The numbers might seem clear, but only a tiny portion — 12% — of the 247 members of Congress will publicly state that Joe Biden is president-elect, according to a Washington Post survey that was published on Saturday.
Ohio Gov. Mike DeWine has said that Biden won over Trump, for whom DeWine served as Ohio co-chair. But on Monday the governor was willing to go no further.
“I learned long ago not to focus on whether other people are carrying out their duties. The question for me is am I carrying out my duties,” DeWine said in an interview with the Capital Journal. “I’ve made it very clear that first of all, the president has every right to go into court. The courts are open and the courts are the best adjudicator of facts.”
Trump’s lawyers have filed dozens of legal actions, but the courts have rebuffed him at almost every turn. Most recently, the U.S. Supreme Court on Tuesday refused a request by Pennsylvania Republicans to overturn election results there.
DeWine became one of the early GOP elected officials to acknowledge that Trump didn’t have a viable path to the presidency, when on Nov. 15 he told CNN “It’s clear that, certainly, based on what we know now, that Joe Biden is the president-elect.”
DeWine reiterated that statement on Tuesday. “That was just a statement of fact,” he said.
But what DeWine’s Nov. 15 statement got him might explain why so many of his Republican colleagues are reluctant to say that Biden won the election.
“Who will be running for Governor of the Great State of Ohio?” Trump said in a tweet the following day. “Will be hotly contested!”
https://twitter.com/realDonaldTrump/status/1328349382023000064?ref_src=twsrc%5Etfw%7Ctwcamp%5Etweetembed%7Ctwterm%5E1328349382023000064%7Ctwgr%5E%7Ctwcon%5Es1_&ref_url=https%3A%2F%2Fwww.dispatch.com%2Fstory%2Fnews%2Fpolitics%2Felections%2F2020%2F11%2F16%2Ftrump-hints-primary-challenge-dewine-tweet%2F6309631002%2F
As he’s racked up a string of losses in the courts, Trump has engaged in behavior that many find troubling.
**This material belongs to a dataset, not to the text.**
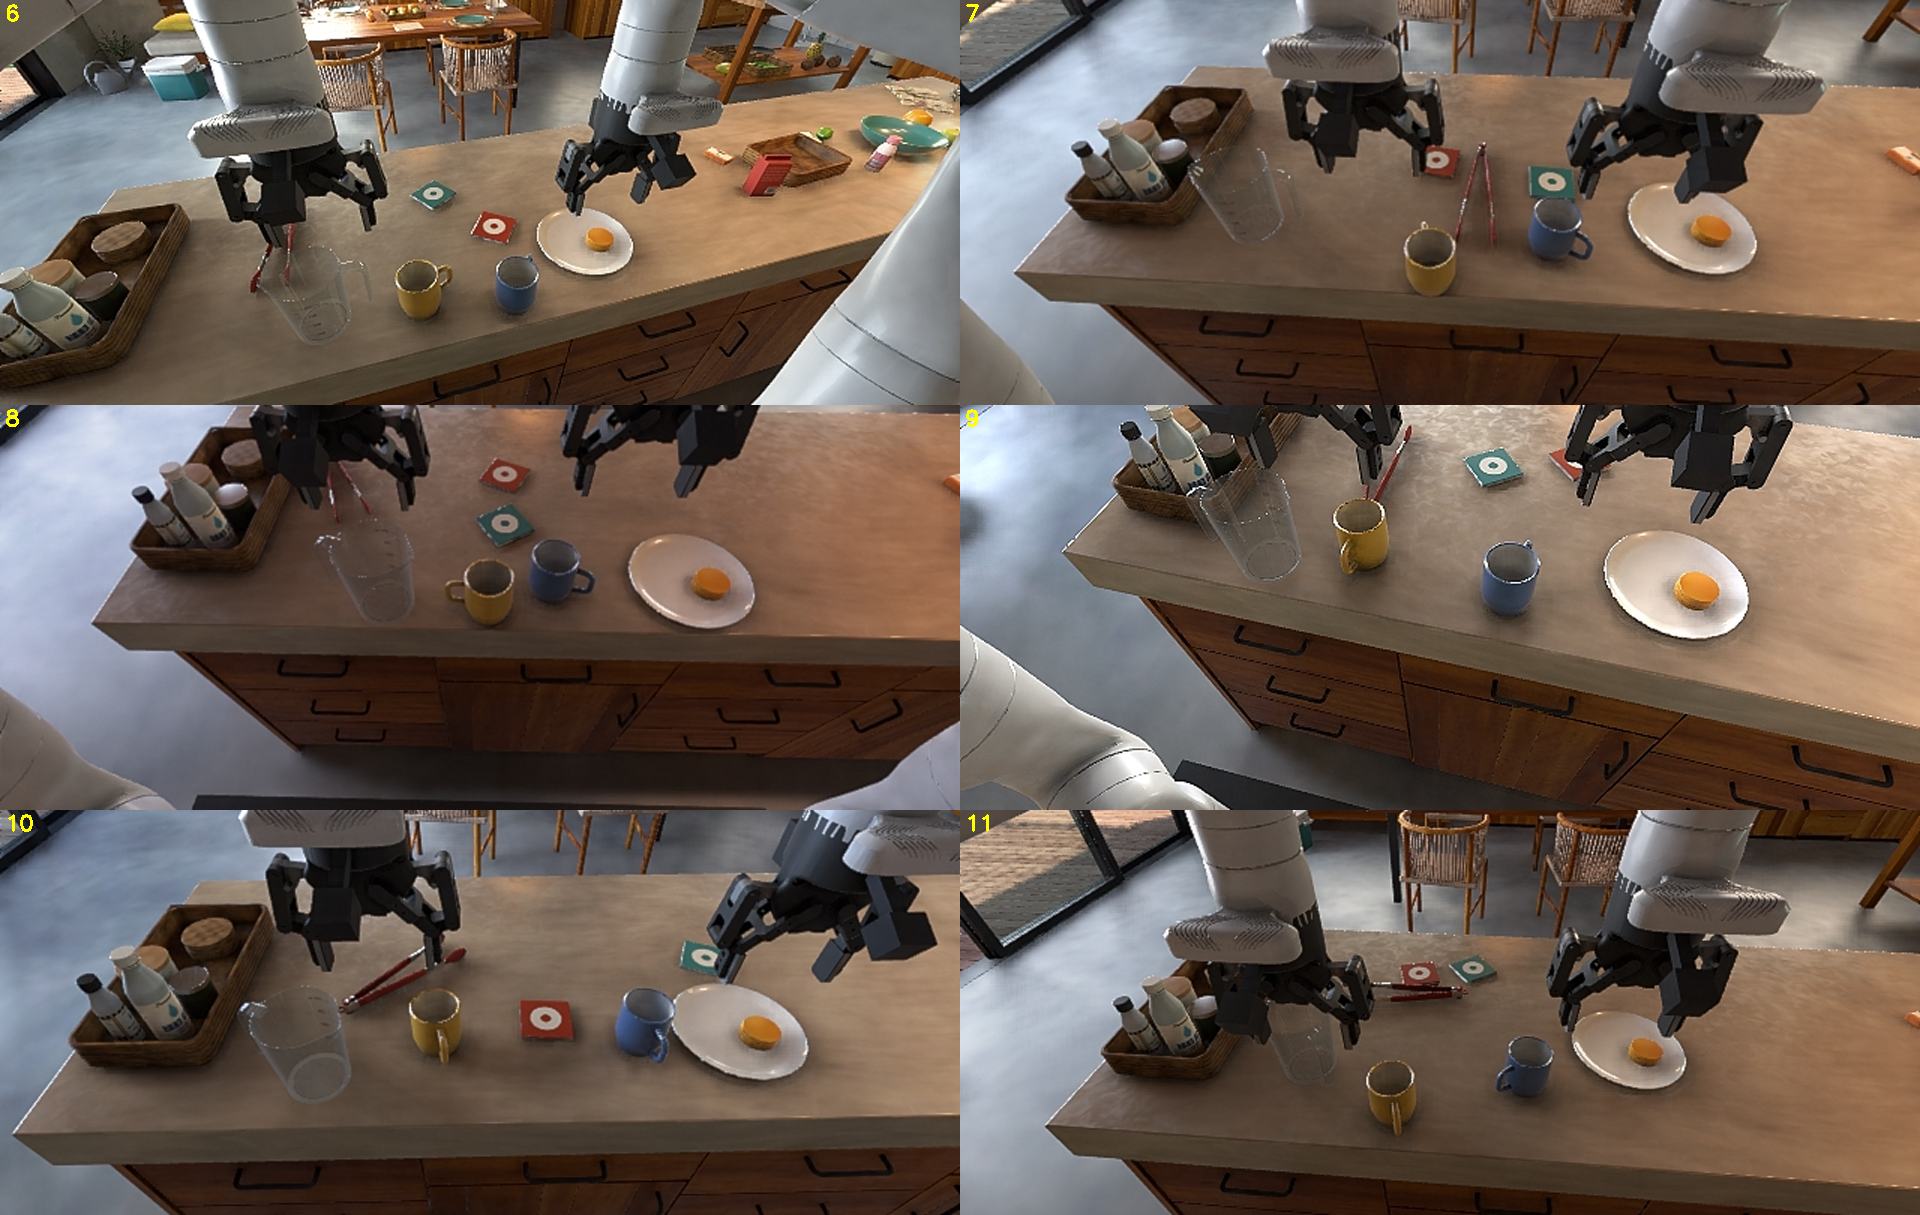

He’s contacted Republican state and local officials in Michigan, Georgia, Pennsylvania and Arizona, in some cases pressuring them to throw out legally cast votes and publicly attacking them when they refused.
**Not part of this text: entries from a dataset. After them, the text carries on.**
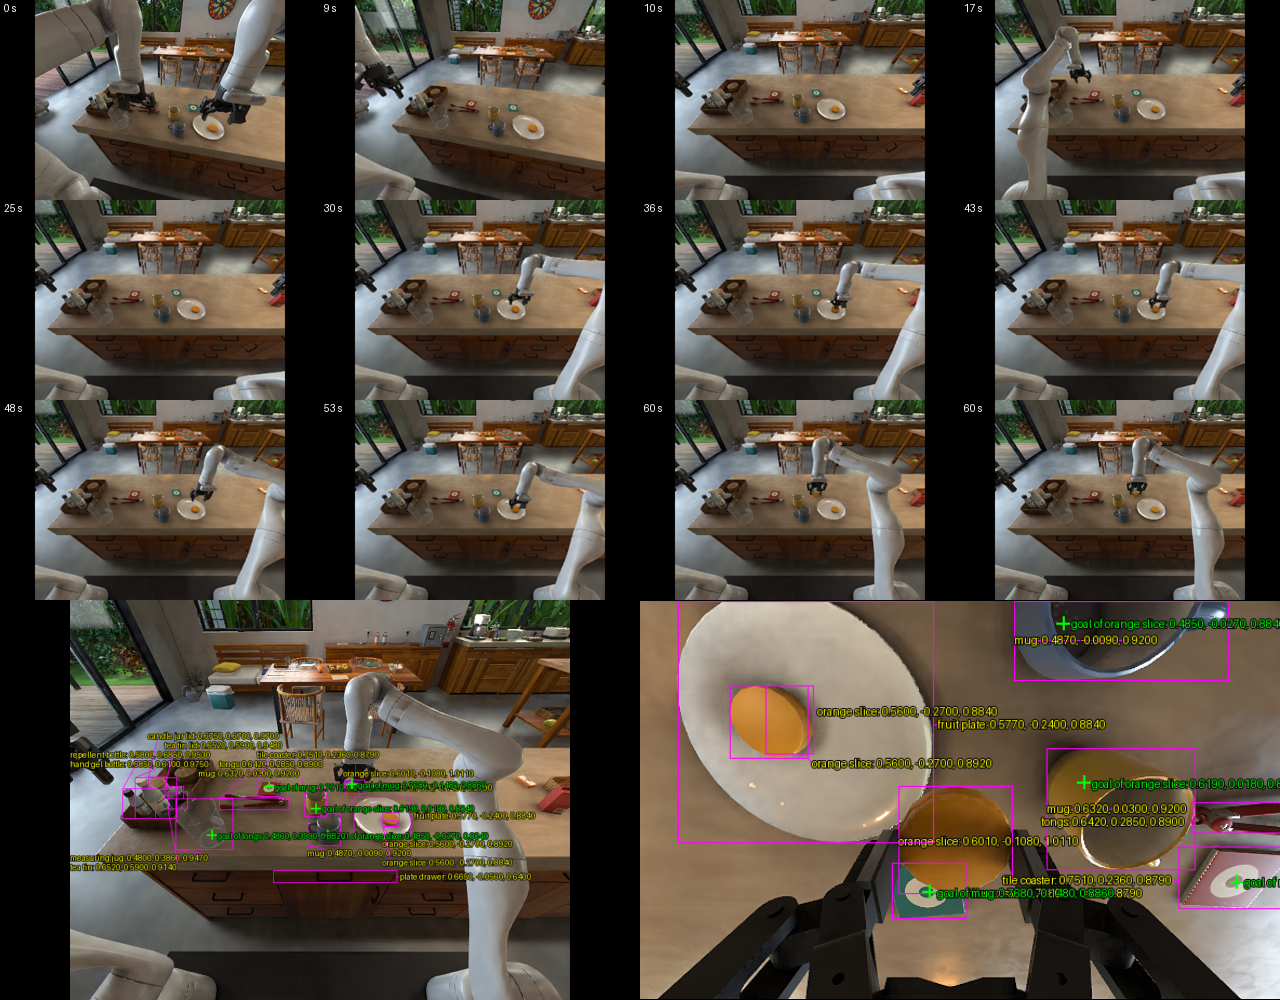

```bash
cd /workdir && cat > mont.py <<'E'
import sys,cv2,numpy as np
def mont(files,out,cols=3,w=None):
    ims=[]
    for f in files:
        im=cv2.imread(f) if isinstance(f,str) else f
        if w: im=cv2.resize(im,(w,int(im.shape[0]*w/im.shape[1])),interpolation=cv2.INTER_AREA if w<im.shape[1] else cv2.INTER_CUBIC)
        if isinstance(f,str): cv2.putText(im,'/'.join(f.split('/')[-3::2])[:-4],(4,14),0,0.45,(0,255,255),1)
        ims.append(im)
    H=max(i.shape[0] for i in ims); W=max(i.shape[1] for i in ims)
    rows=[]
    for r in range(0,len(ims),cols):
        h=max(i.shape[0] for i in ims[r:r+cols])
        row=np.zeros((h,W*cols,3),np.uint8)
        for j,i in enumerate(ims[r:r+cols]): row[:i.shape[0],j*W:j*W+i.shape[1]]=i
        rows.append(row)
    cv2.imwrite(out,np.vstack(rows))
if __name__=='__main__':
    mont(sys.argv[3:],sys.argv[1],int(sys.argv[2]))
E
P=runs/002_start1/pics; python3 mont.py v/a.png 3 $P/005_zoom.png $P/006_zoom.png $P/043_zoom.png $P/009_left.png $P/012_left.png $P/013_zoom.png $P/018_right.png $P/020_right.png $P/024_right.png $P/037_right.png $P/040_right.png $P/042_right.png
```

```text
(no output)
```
Worse, perhaps, is that Trump and his attorneys have been propounding false conspiracy theories claiming that Democrats somehow stole the presidential election without not bothering to steal votes down-ballot.
The continued claims, many of which Trump was making even before the election, appear to have had an effect. Multiple polls show that most Republicans don’t trust that Biden won the election. That means, presumably, that at least some won’t view him as a legitimate president.
Many pundits and other observers have called on senior Republicans to speak out against Trump’s conduct for fear that it will weaken our democracy.
But DeWine wouldn’t go there when asked to on Tuesday.
“I’ve made it very, very clear what I said. Joe Biden is the president-elect. The president has every right to go into court,” he said.
“The president can say whatever he wants to, but the system is working,” DeWine added. “There’s no indication that the system is not working. And I think that it’s important — and I feel very strongly about this — I think it’s important that people have faith in the system. Ever be vigilant, but have faith in the system: the judicial system, the court system and the election system. And everything that we have seen so far would show that both are working.”